Dabei richtet sich der Fokus schwerpunktmäßig auf die Verstöße gegen die Lenk- und Ruhezeiten. Das betrifft zu lange Lenkzeiten, zu kurze Fahrtunterbrechungen und zu kurze Ruhezeiten, sowie die nicht ordnungsgemäße Bedienung der digitalen Fahrtenschreiber.

Auffällig dabei ist die Tatsache, dass es offensichtlich weniger Verstöße gegen die Lenkzeiten, Unterbrechungen und Ruhezeiten gibt (siehe oberer Teil der Abbildung), als gegen die Normen, die den bestimmungsgemäßen Einsatz der Fahrtenschreiber bzw. deren Bedienung regeln (siehe unterer Bereich der Abildung).

Dies verwundert insbesondere deshalb, da die digitalen Fahrtenschreiber am 1.5.2006 – also vor mehr als 15 Jahren – eingeführt und die Bedienung durch das Fahrpersonal zwischenzeitlich erheblich erleichtert wurde.

Zur Sanktion von Verstößen gegen die Lenk-und Ruhezeiten und zur nicht ordnungsgemäßen Bedienung der Fahrtenschreiber gibt es den bundeseinheitlichen Buß- und Verwarnungsgeldkatalog, in dem unter anderem die Bußgeldsätze und Grundlagen zu deren Berechnung aufgelistet sind. Die dort ausgewiesenen Beträge stellen sogenannte Regelsätze für zunächst vorsätzliches Handeln dar.

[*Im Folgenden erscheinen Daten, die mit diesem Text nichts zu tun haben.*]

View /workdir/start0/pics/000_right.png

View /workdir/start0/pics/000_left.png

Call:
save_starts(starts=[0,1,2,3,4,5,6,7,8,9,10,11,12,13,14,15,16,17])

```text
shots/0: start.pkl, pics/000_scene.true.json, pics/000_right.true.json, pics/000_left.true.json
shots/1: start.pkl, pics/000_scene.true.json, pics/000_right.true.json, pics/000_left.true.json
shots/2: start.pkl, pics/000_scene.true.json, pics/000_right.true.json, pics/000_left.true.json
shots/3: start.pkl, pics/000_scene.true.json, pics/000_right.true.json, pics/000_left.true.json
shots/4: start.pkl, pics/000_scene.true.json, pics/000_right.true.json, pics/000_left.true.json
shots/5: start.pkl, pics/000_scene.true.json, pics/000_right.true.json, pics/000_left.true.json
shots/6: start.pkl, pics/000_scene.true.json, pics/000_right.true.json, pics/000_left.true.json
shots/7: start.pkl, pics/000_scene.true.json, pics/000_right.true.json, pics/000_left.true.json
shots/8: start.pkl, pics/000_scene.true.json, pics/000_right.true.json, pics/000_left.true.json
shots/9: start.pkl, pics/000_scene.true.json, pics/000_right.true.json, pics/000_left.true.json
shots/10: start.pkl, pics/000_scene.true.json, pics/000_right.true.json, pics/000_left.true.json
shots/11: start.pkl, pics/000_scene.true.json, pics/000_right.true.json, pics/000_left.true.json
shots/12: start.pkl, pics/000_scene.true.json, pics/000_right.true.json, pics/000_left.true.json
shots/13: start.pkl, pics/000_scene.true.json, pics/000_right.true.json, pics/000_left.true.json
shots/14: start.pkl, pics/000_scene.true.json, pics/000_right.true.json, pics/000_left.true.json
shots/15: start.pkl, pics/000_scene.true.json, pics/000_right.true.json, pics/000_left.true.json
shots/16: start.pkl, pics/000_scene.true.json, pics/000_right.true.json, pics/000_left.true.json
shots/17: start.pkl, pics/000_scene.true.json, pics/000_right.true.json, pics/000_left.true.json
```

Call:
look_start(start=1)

Mit der Herausgabe des Buß- und Verwarnungsgeldkataloges (LV 48) verfolgt der Länderausschuss für Arbeitsschutz und Sicherheitstechnik (LASI) das Ziel, länderübergreifend einheitliche Maßstäbe für die Höhe der Bußgelder festzulegen. Dieser „Ahnungskatalog“ hat keinen formalen Gesetzescharakter und entfaltet rechtlich gesehen lediglich innerbehördliche Bindungswirkung (gleiches Verwaltungshandeln). Er dient den Aufsichts- und Ahndungsbehörden (Arbeitsschutzbehörden/ Gewerbeaufsichtsämtern/BALM) als Orientierung und soll insbesondere den grundgesetzlich verankerten Gleichheitsgrundsatz wahren. Darüber hinaus dient er den Transportunternehmen und deren Beschäftigten als wichtige Informationsquelle.

In diesem Regelwerk finden sich Aussagen zur Sanktionierung der nationalen Bestimmungen – FPersG und FPersV –, der europäischen Verordnungen – VO (EG) Nr. 561/2006 und VO (EU) Nr. 165/2014 – sowie den Regelungen außerhalb der Europäischen Union bzw. des Europäischen Wirtschaftraum – geregelt im AETR.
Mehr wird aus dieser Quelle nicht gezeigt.